Estamos habituados a que um trio como o de Aaron Parks funcione na base de um sistema hierárquico liderado pelo piano. Mas não foi isso que vimos em Ílhavo, o contrabaixo e a bateria a imporem-se e a assumirem igual relevância. Alternando entre si os papéis de solistas e acompanhantes, Aaron Parks, Kanoa Mendenhall e Cornelia Nilsson tiveram para oferecer setenta e cinco minutos de Jazz que privilegiou uma linha “smooth” e fez da harmonia a sua bandeira. Ponto alto da 4ª edição do Campus Jazz, festival organizado pelo Centro de Estudos de Jazz / Universidade de Aveiro, o concerto assentou em três extraordinários instrumentista que, para além do talento individual, mostraram uma afinidade musical verdadeiramente incomum num trio reunido expressamente para esta noite. Das suas colegas de palco, diria Aaron Parks tratar-se de duas intérpretes que muito admira, referindo-se a elas de maneira elogiosa: “Kanoa [contrabaixo] toca de forma pensada, fundamentada, intuitiva e cheia de surpresas; Cornelia [bateria] toca de forma alegre, divertida, subtil e com um swing profundo”.

Parecendo buscar a inspiração num jazz de cariz minimal, onde se pressentem influências orientais, “Where Are You Going” abriu da melhor forma o concerto. Parks e companhia mostraram, desde logo, estar mais interessados em trabalhar variações, improvisando em ambiente de liberdade e garantindo a individualidade de cada elemento. Também é aqui que Cornelia Nilsson começa a impor-se como uma baterista de excepção, levando-me a pensar com os meus botões que “todos os bateristas deviam ser mulheres”. Não se trata de uma ideia sexista - felizmente são muitos os bateristas do género masculino absolutamente geniais -, mas a delicadeza, sentido de oportunidade e contenção das intervenções da dinamarquesa foram uma constante e marcaram de forma intensa este concerto. Talvez caiba acrescentar que “Where Are You Going” como que dialoga com “Where Do You Go?”, o primeiro álbum de Cornelia Nilsson em nome próprio e que conta, entre os músicos convidados, justamente com Aaron Parks, no piano.

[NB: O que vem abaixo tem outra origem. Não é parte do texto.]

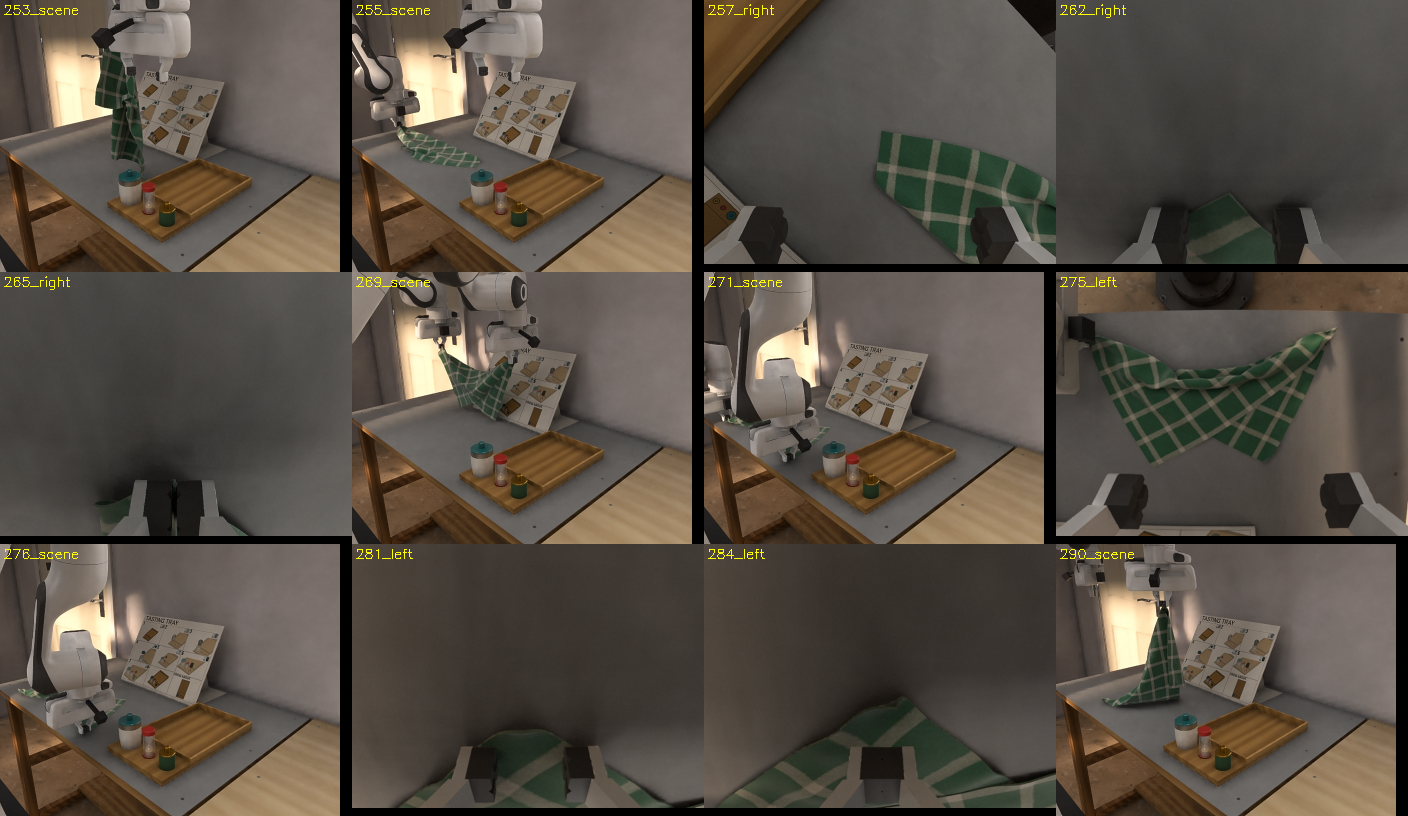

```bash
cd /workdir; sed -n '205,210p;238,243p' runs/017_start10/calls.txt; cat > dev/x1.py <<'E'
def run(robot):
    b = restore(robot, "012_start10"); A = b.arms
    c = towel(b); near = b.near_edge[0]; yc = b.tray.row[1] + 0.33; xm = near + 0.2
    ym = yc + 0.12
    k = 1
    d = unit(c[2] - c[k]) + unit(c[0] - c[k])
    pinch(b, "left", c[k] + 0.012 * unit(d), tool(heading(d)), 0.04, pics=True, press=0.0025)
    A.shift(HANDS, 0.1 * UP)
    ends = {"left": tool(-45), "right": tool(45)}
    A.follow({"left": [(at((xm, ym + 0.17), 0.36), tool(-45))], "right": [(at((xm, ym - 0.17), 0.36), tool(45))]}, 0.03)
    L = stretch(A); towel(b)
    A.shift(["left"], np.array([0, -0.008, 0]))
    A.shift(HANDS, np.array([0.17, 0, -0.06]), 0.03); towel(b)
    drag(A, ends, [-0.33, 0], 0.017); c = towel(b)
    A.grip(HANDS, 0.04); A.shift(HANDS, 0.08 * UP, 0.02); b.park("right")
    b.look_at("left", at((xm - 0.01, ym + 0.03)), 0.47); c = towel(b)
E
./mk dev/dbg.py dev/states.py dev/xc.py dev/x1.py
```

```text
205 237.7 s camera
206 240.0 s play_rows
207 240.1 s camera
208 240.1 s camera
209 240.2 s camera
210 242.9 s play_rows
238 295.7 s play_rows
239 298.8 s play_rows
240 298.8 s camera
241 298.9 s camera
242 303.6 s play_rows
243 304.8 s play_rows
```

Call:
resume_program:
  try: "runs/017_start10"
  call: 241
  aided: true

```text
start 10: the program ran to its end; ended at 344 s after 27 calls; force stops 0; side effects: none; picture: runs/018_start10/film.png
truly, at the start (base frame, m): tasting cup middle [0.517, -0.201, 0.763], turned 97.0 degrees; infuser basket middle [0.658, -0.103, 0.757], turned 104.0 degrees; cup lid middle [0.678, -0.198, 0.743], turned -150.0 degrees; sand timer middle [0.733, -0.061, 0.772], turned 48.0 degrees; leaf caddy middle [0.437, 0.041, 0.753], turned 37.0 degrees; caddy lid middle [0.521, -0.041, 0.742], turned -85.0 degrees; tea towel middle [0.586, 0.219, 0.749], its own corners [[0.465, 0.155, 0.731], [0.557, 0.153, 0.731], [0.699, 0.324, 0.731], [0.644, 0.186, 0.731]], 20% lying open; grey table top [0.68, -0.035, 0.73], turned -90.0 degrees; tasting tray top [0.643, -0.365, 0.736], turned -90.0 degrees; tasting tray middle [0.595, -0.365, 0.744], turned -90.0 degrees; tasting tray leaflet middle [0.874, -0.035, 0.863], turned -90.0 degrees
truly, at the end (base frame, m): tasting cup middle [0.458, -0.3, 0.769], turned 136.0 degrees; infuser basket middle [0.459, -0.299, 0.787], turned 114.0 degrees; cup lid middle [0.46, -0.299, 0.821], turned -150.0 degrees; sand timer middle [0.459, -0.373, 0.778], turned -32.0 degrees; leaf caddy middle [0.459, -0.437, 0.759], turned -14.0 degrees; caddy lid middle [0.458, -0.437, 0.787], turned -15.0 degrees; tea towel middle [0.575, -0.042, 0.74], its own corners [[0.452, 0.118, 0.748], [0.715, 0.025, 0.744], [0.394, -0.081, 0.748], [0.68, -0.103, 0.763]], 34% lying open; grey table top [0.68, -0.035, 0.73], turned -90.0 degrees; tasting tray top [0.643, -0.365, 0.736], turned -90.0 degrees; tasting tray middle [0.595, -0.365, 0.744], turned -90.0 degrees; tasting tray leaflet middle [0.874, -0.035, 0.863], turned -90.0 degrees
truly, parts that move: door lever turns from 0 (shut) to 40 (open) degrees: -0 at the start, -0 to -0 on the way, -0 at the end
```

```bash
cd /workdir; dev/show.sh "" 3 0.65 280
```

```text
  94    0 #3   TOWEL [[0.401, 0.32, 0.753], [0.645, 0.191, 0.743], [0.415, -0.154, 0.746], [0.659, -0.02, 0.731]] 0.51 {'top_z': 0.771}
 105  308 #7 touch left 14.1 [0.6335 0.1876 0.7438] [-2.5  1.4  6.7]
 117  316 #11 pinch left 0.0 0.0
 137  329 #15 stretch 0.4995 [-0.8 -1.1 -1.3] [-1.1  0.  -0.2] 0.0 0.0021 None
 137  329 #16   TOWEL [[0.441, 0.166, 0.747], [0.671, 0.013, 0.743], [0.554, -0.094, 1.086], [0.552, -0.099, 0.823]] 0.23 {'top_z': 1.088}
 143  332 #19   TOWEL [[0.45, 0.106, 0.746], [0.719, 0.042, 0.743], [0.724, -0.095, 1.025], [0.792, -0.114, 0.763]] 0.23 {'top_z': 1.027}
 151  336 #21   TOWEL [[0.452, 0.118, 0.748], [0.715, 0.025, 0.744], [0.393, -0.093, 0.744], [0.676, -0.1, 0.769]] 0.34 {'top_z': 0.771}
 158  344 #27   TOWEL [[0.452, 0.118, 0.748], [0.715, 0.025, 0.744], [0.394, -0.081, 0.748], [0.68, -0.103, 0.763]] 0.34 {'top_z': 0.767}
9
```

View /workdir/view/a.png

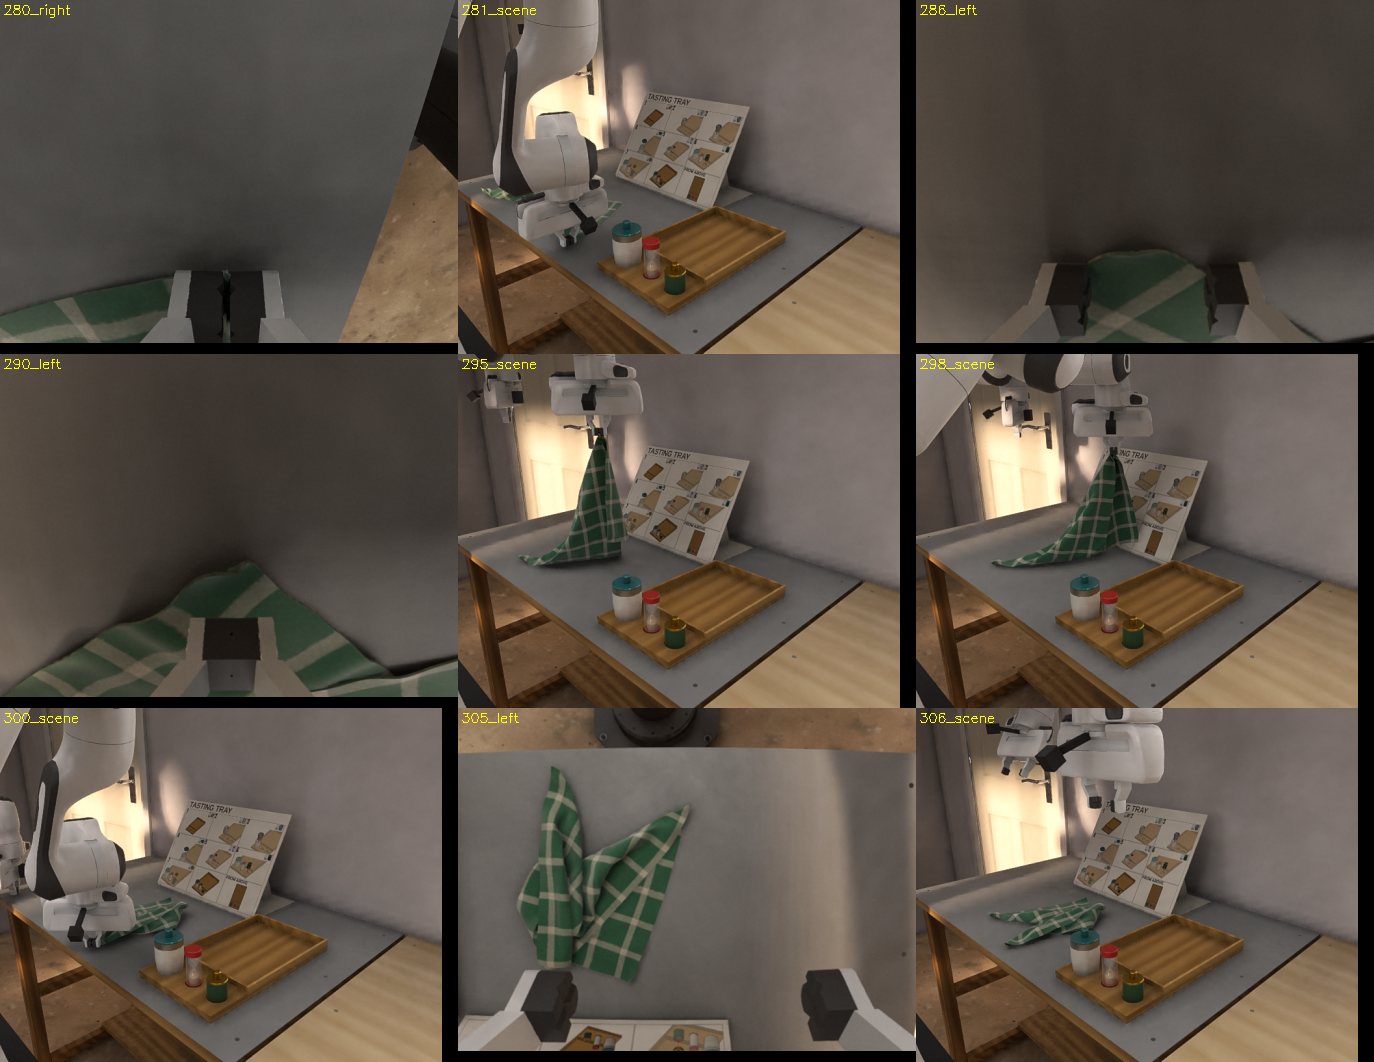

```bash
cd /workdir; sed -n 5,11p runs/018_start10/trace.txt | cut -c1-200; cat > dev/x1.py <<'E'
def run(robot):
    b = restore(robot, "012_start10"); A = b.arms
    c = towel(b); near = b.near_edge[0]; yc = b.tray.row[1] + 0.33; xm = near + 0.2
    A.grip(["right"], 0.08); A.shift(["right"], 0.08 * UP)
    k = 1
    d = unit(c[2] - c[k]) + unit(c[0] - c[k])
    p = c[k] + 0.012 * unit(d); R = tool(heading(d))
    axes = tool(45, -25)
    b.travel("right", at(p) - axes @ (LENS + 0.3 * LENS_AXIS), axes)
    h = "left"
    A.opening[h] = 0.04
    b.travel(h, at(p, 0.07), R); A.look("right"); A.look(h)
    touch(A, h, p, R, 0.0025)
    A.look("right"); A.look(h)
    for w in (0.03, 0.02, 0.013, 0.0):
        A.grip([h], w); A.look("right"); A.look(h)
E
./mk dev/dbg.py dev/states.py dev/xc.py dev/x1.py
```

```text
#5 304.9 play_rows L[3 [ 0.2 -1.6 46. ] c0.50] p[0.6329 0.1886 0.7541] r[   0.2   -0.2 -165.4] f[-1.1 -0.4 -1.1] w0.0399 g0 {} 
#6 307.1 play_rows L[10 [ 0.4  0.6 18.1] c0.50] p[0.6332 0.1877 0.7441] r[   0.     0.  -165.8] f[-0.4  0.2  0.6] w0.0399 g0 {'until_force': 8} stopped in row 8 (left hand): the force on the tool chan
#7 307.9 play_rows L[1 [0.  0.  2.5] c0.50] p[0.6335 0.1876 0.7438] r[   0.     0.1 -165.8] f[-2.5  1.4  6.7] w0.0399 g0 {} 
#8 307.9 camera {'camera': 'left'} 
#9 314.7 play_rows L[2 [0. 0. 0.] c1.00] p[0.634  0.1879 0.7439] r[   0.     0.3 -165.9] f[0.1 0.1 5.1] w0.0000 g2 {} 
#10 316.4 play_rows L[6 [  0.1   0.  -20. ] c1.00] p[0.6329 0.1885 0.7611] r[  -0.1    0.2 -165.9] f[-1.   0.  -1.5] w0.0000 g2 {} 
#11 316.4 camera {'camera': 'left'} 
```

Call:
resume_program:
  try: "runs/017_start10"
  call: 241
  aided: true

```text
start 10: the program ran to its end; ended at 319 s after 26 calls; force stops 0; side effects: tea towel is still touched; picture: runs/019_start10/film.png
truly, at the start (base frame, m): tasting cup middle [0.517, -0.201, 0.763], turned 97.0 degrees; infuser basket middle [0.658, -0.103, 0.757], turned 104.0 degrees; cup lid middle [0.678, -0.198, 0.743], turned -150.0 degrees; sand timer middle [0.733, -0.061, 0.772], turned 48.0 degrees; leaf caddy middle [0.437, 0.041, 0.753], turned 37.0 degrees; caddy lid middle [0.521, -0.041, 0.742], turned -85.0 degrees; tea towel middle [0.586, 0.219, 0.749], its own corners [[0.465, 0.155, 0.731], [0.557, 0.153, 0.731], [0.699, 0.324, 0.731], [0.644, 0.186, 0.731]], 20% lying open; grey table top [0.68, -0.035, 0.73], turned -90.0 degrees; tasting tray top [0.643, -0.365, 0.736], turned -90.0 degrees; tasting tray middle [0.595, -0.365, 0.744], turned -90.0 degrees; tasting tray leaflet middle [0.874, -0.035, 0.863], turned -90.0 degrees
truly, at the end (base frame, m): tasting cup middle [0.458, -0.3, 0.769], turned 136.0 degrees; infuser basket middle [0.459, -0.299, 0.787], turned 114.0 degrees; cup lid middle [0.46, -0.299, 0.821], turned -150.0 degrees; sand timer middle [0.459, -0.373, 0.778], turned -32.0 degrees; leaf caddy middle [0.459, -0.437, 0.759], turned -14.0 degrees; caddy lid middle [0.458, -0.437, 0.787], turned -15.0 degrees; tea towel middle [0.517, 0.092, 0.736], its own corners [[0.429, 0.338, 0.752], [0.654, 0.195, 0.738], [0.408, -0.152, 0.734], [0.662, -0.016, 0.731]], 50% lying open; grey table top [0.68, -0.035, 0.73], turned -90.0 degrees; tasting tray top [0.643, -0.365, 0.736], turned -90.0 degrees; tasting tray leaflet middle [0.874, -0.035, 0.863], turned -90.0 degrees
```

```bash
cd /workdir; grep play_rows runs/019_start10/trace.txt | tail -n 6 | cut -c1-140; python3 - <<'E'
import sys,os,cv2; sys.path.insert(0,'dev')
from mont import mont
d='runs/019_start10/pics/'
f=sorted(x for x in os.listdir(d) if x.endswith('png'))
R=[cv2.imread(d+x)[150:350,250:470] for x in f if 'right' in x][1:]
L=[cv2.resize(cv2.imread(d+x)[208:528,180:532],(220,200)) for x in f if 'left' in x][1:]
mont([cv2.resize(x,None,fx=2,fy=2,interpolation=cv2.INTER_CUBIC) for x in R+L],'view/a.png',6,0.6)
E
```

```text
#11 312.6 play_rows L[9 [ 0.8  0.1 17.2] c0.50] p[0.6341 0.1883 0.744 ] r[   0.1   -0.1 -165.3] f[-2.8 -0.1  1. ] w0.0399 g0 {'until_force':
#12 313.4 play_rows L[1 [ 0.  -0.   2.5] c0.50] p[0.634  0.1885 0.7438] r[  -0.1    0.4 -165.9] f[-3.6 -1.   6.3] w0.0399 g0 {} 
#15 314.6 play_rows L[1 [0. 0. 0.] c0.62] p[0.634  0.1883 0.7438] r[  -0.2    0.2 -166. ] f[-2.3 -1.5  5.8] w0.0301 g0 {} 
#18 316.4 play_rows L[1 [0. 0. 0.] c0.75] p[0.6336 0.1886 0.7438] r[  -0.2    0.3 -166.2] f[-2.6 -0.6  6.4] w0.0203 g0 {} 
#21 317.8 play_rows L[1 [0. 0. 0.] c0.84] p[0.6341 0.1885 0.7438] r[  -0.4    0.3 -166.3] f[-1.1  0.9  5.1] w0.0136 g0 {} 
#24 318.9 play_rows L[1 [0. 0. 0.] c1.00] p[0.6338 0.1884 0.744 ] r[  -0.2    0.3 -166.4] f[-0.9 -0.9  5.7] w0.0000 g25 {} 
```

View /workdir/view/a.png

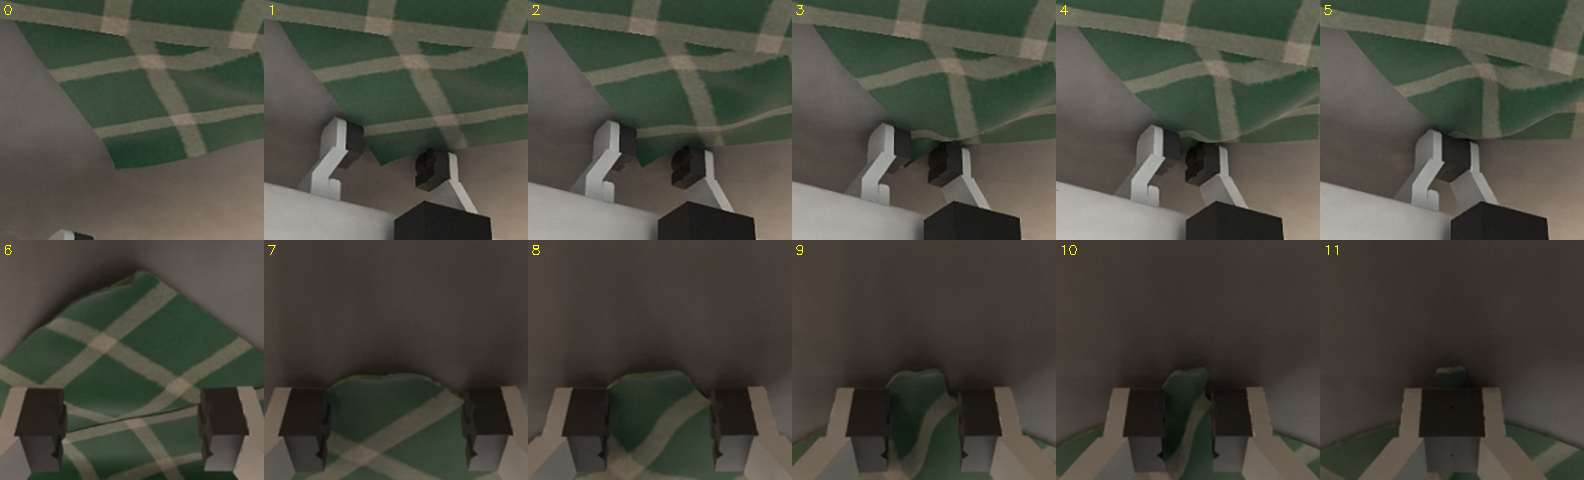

O tema seguinte reforçou a noção de intimismo que se anunciou desde o início, espalhando pela sala o perfume de “Let’s Fall In Love”, standard incontornável escrito e musicado por Harold Arlen e Ted Koehler e que foi imortalizado nas vozes de, entre outros, Nat King Cole e Frank Sinatra, Louis Armstrong e Ella Fitzgerald. Seguiram-se “Brewing This” e “Unravel”, o primeiro convidando-nos a abraçar os ritmos quentes do Caribe e o segundo parecendo invocar uma floresta de sons, expressos de forma detalhada, equilibrada e elegante. “Old Music” voltou a mergulhar o público nos ambientes clássicos do jazz, um pouco à semelhança de “Cartoon Element” (anagrama de Ornette Coleman e homenagem ao extraordinário saxofonista e compositor), o tema seguinte, no qual o contrabaixo de Mendenhall enceta um longo e eloquente diálogo com o piano de Parks. “The Storyteller” foi mais um momento profundamente intimista e tudo terminou, sem direito a “encore” (“já tocámos muito”, diria Parks como que a lembrar que a Jam Session com o quarteto de Andreia Santos já decorria no exterior do Auditório), com um tema do qual não retive o nome (“Grandpa”, seria?) e que foi, pela sua sensibilidade e harmonia, o final perfeito de uma noite de eleição.